I recently returned home from a mission trip in Guadalupe, Mexico where our group collectively went through John Piper’s book, Risk Is Right, during our morning devotions. The premise of the book is that taking risks for the Gospel is true Biblical Living, and righteous to do. In absolute reality, there was not a man or woman in the Bible who accomplished anything for God that did not take a risk in one way or another. The essential element of the Christian faith is trust in God. Trust  is founded on then assurance that God keeps His promises in life and in death. The Scriptures assure us that He does keep His promises, and that those who believe this, against the weight of perceived reality, are the ones considered righteous before God. So the question for us is, do we trust Him? Do we trust Him enough to risk our life, or our possible death?

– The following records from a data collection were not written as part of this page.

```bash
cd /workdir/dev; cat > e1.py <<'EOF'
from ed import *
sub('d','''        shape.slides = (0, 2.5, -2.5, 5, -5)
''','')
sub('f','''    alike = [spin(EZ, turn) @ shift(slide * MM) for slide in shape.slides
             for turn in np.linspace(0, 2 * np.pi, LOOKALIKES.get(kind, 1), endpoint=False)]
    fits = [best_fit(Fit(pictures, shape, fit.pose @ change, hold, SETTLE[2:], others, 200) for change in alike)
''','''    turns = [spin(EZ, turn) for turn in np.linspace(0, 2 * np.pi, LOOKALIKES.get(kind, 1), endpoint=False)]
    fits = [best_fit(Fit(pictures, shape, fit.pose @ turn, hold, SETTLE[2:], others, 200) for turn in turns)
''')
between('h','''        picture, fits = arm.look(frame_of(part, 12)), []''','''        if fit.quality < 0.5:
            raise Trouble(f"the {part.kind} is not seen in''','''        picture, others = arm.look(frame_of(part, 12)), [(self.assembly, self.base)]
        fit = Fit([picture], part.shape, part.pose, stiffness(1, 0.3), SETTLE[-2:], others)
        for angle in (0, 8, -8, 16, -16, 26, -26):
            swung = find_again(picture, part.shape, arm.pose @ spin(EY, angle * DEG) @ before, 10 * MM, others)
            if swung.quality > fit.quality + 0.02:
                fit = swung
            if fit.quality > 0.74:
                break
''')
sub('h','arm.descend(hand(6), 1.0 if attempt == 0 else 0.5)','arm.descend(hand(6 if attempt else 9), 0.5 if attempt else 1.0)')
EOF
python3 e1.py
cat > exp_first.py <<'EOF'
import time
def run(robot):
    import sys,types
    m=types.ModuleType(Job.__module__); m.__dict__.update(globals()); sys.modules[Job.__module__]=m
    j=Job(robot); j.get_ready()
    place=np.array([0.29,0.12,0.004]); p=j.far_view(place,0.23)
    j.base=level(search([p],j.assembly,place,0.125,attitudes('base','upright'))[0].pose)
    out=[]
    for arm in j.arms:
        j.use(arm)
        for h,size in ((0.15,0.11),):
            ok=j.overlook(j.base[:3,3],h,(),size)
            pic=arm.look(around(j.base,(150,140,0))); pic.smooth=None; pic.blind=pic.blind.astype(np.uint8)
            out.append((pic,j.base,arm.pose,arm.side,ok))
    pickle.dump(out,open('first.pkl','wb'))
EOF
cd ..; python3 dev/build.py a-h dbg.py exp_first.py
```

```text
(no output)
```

I would say that American culture has a tenuous relationship with risk. We praise those who have found success in taking risks, whether in business, entertainment, or other means, but, in general, we aren’t the type of people that would take risks, or support someone desiring to take a risk. The truth is that we love our comforts, our ease, and the safety of what we know. We worship control and mastery over our own destinies. We would rather live in the ease of obscurity then thrive in the failures of pursuit. Piper, in his book, argues that this type of self-assurance is a delusion.

The reality is that we take risks every day. Whether we’re driving, flying, eating at a restaurant, or even when we sit in a chair, we are trusting risking crashing, food poisoning, and the strength of the chair we sit in. The point is that there are no guarantees in life. You can leave your house and not make it back at the end of the day for an infinite amount of reasons. Despite this risk, however, we continue to drive, fly, eat out, and sit in chairs. We, at some level, place our trust that the manufacturer, pilot, chef, or carpenter all did, or are doing, their job well. We are trusting that what we use or where we go are safe and won’t kill us. Whether we want to or not, we are constantly taking risks. Life is Risk.

While life offers us no guarantees, there is a God who does guarantee Life. It is the paradox of the saving Creator. We might not be alive in this world tomorrow, but if we trust in God, then we can be certain there is life in the next world for eternity. This is the essence of Biblical Risk. What we are risking we will eventually lose anyway. Everything this world offers will inevitably disappear in death, and if our hope is in the things that are not guaranteed, then our eternity will also be death.

Jesus said it like this: “Everyone wishing to save their life will lose it, but those who give up their life, for My sake, will find it.” The power of the Gospel is that in it we find guarantees, and they are guarantees that are able to be kept by an omnipotent and faithful God.